By Philip Haddon | 07:00:00 | 12 January 2009

Franklin Templeton’s veteran emerging markets fund manager Mark Mobius thinks the scandal involving Satyam in India and Madoff in the US shows that regulators and corporate governance have failed everywhere.

Speaking to Citywire from Hong Kong, Mobius said that the Satyam scandal was ‘amazing,’ but emphasised that poor corporate governance is not restricted to developing regions.

‘It’s not only emerging markets, it’s global,’ he says. ‘We had Enron a few years ago and the whole banking crisis generally – it shows terrible corporate governance from everyone including the US and the UK. With Madoff, who was a respected leader in markets, it shows it really is everywhere.’

The result of the recent scandals will be closer scrutiny of companies and fund managers, he believes.

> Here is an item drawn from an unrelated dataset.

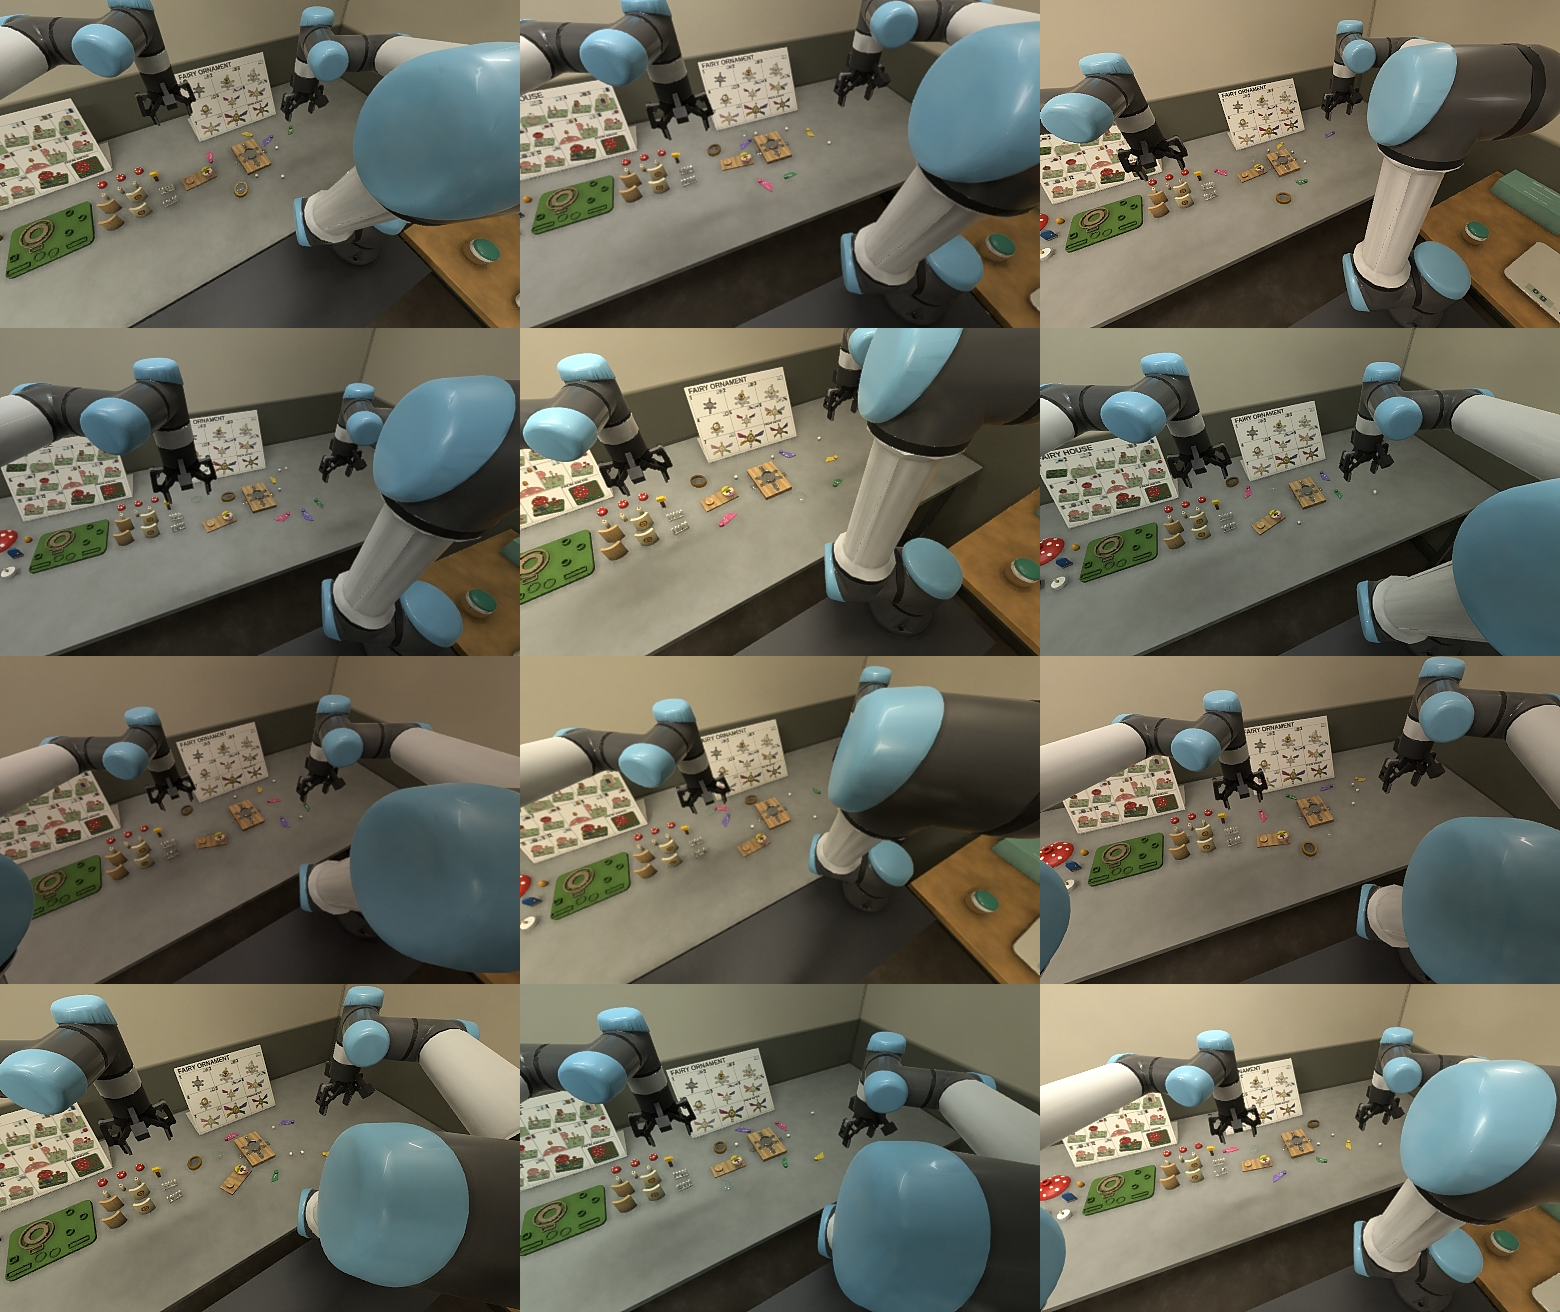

‘Better surveillance and governance will come out of it as people are up in arms,’ he says. ‘Reliable and transparent information is needed. It is a global phenomenon, not just emerging markets, and even the smartest investors in the world get caught up in it.’

‘When you see the list of investors with Madoff, you see it can happen to anyone,’ he says. ‘Everyone tries their best to be prudent, but I can understand how a lot of wealthy investors just trusted Madoff as he was prominent, well-known and respected.’

Referring to Harry Markopolos, the man who chased Madoff for years and even sent the SEC a document in 2005 entitled ‘The World’s Largest Hedge Fund is a Fraud,’ Mobius thinks the US regulator failed dramatically in its task.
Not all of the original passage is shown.